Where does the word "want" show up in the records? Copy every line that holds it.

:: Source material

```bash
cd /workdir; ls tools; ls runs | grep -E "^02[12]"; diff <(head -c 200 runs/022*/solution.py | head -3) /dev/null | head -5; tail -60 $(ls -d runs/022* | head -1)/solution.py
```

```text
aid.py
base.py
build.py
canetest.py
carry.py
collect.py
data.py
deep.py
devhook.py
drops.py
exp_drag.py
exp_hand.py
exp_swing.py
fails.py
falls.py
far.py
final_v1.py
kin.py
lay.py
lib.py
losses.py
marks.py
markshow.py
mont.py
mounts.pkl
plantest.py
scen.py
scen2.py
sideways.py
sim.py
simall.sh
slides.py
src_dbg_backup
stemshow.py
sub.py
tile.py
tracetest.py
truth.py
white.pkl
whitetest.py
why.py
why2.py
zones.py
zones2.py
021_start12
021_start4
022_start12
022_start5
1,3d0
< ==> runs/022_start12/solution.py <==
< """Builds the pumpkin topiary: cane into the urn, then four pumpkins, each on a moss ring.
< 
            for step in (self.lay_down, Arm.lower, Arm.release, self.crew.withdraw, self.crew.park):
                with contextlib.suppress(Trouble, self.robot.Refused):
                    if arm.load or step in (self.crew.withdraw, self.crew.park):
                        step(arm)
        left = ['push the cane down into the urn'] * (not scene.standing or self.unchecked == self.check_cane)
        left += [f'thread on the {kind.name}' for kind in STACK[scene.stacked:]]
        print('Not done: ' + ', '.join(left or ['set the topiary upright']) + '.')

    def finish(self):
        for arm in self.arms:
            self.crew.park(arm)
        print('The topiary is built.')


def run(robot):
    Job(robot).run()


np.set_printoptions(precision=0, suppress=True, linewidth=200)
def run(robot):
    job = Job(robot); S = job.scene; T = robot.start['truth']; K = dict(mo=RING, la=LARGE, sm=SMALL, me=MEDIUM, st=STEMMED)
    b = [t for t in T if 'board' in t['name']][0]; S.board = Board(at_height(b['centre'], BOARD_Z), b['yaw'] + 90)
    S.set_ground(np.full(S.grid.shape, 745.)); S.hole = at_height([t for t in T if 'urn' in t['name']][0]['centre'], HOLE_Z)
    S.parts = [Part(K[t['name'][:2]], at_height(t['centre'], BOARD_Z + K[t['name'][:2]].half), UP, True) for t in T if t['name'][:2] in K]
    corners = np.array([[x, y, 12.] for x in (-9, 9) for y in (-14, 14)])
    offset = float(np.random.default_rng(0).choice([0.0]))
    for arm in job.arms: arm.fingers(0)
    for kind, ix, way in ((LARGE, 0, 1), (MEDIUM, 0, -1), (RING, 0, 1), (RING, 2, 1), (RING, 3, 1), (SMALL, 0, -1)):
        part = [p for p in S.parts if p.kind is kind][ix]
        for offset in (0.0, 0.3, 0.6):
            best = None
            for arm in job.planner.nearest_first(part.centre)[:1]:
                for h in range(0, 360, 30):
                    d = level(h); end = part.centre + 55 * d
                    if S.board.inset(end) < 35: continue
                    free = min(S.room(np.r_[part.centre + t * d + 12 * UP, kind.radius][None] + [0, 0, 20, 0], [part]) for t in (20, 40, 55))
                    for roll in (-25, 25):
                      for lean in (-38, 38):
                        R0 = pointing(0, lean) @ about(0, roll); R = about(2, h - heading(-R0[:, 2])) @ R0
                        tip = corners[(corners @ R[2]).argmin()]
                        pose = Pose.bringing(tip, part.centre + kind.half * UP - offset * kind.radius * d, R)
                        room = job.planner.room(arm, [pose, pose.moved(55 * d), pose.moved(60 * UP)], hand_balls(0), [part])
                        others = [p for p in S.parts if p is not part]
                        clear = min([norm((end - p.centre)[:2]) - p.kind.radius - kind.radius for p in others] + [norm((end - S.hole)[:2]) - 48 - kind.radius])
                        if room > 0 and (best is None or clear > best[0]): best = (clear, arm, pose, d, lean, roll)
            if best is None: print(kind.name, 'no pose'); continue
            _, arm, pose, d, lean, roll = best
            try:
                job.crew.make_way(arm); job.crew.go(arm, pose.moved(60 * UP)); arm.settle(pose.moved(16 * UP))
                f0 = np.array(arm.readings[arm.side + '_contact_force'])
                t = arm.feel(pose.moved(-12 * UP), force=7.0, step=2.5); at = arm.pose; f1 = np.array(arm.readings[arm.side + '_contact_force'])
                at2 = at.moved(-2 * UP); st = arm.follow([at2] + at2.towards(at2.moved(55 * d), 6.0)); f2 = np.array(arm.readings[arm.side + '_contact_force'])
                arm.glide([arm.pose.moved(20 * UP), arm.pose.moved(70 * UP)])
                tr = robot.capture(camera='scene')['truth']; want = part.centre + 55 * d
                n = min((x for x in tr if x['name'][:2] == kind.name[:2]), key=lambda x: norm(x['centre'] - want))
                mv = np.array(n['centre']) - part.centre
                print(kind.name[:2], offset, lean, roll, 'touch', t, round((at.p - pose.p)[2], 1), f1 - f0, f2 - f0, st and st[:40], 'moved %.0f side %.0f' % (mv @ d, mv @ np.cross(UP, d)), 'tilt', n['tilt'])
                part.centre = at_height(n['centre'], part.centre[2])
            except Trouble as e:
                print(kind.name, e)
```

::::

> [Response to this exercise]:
                tr = robot.capture(camera='scene')['truth']; want = part.centre + 55 * d
                n = min((x for x in tr if x['name'][:2] == kind.name[:2]), key=lambda x: norm(x['centre'] - want))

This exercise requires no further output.